Showing posts with label monopoly. Show all posts
Showing posts with label monopoly. Show all posts

Monday, October 10, 2011

Big Business and Labor

1. What is it?                    B.  How did it help businesses such as the Carnegie Company and tycoons like Andrew Carnegie?


1. Vertical integration

A.  Vertical integration is a process of buying out suppliers in Carnegie's case, coal field, iron mines or freighters and railroad mines (resources, manufacturing, and distribution)-in order to control the raw materials and transportation systems.
 

B.  By using a vertical integration system, Carnegie was able to control much of the steel industry.
2. Horizontal integration

A. In the process known as horizontal integration companies producing similar products merge.


B. Carnegie became more powerful by gaining control over his suppliers and limiting his competition, he controlled almost the entire steel industry.

3. Social Darwinism

A. Social Darwinism is a theory that grew out of Charles Darwin's theory of biological evolution which states that some individuals of a species flourish and pass their traits along to the next generation while others do not. A process of "natural selection" enabled only the best adapted to survive.


B. This promoted the theory that success and business were achieved by the most able.

4. Monopoly

A. A monopoly is a complete control over an industries production, wages, and prices.


B. A firm that bought out all of it's competitors could gain a monopoly and getting complete control, thus getting all of the profits of an industry.

5. Holding company

A. A corporation that was created to do nothing but to buy out the stocks of other companies.


B. It provided horizontal integration and allowing a company to gain more control over an industry.

6. Trust

A. A trust was competing companies joining together and turning their stock over to a group of trusties who were people who ran the separate companies as one large corporation. In return, the companies earned dividends on profits earned by the trusts.


B. Businesses tycoons could gain total control of the companies through trusts.


7. The perception of tycoons as “robber barons”

C. How did it harm businesses such as Standard Oil and tycoons like John D. Rockefeller?


The perception of tycoons as "robber barons" harmed businesses because the perception of robber barons where industrialists who gained huge profits through questionable and perhaps illegal business practices. Their power alarmed and caused fear among many. 

8. Sherman Antitrust Act

C. How did it harm businesses such as Standard Oil and tycoons like John D. Rockefeller?


The Sherman Antitrust Act caused businesses such as Standard Oil to reorganize into single corporations. As the Sherman Antitrust Act made it illegal to make a trust to form a trust that interfered with free trade or in the states or other countries.

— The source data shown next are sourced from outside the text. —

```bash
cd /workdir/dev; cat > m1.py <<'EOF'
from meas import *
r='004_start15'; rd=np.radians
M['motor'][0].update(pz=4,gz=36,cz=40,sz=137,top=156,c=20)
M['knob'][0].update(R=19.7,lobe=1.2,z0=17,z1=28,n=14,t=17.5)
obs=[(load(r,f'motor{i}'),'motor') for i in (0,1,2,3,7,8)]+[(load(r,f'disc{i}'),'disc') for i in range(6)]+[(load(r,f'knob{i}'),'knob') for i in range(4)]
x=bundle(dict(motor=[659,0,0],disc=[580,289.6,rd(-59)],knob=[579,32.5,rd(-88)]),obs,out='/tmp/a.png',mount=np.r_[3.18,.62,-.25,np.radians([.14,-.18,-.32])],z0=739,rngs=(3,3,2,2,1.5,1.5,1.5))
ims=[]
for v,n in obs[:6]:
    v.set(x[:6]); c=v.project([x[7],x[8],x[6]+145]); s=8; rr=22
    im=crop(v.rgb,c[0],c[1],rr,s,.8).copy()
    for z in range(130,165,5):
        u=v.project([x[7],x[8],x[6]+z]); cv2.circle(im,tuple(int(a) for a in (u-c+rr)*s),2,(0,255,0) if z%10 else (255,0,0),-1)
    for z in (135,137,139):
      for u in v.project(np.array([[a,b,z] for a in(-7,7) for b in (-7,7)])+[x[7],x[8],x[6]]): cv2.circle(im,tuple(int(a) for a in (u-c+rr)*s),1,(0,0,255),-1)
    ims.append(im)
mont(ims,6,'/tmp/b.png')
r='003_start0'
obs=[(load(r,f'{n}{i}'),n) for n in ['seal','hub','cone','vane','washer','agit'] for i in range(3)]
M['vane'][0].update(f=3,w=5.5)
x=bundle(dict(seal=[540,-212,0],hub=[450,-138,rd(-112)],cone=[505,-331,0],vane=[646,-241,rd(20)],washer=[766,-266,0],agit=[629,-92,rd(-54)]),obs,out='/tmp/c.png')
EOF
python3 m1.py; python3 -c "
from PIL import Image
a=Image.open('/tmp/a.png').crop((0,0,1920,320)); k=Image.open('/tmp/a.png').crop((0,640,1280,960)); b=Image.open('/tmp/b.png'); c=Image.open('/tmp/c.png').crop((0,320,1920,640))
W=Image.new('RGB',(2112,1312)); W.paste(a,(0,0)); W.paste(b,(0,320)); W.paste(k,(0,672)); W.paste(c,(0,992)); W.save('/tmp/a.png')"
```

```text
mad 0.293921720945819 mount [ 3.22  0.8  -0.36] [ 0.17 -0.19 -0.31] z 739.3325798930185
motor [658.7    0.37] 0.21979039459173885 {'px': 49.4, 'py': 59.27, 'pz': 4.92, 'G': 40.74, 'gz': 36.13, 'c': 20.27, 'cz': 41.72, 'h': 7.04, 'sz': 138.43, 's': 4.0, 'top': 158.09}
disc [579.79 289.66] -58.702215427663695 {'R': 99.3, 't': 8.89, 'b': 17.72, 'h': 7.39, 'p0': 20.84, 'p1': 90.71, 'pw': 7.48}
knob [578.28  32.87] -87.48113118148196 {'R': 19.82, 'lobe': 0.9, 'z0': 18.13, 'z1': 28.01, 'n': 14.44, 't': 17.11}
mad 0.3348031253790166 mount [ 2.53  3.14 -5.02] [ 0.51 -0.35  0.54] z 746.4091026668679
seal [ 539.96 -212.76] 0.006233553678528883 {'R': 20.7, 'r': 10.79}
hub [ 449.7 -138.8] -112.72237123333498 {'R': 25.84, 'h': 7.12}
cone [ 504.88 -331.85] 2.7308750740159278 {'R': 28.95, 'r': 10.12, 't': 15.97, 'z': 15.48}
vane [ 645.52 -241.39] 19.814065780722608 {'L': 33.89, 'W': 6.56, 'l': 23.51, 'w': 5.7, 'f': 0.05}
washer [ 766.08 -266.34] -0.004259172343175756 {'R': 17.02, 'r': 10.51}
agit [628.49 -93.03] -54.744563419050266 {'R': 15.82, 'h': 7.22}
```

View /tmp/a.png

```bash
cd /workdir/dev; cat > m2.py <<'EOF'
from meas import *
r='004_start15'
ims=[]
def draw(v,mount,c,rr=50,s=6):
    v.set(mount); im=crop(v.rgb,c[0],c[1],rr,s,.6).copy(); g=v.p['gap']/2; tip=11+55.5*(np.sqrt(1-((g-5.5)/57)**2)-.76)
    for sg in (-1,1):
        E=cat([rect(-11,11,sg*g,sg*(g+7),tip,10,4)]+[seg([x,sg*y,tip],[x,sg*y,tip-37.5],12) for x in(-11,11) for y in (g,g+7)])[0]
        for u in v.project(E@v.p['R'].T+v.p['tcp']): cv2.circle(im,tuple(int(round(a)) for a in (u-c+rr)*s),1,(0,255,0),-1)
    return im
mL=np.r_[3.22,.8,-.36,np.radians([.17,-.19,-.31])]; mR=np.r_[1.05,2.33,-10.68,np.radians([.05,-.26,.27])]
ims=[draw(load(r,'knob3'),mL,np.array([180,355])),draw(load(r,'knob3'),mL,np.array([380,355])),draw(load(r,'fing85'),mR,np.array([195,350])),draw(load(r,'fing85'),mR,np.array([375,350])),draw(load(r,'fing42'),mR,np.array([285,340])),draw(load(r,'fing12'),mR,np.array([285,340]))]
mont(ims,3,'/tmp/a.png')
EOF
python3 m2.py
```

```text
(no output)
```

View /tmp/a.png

Wednesday, October 5, 2011

Tarbell's History of Standard Oil

1. How did Rockefeller set out to acquire control of the oil industry?

     Rockefeller set out to acquire control of the oil industry by knowing every detail of the oil trade. He wanted to be able to reach its furthest point at any time and to control even the smallest factor. This was the way Rockefeller wanted to do business. In the 1870's he already controlled oil refining and transportation. He set out to acquire complete control of the oil industry by organizing the oil markets of the world. He wanted all the markets of the world to belong to him. He set out to replace independent agents and jobbers with his own employees. He mapped out the United States and appointed agents among regional divisions including the southwest and the south. The entire oil buying territory of the country was covered by local agents who reported to division headquarters who reported to the head of the state marketing department whose reports went to general marketing headquarters and so on until they reached John D Rockefeller himself. Mr. Rockefeller's moto was "The coal, oil business belongs to us." This was his guiding principle in acquiring control of the oil industry.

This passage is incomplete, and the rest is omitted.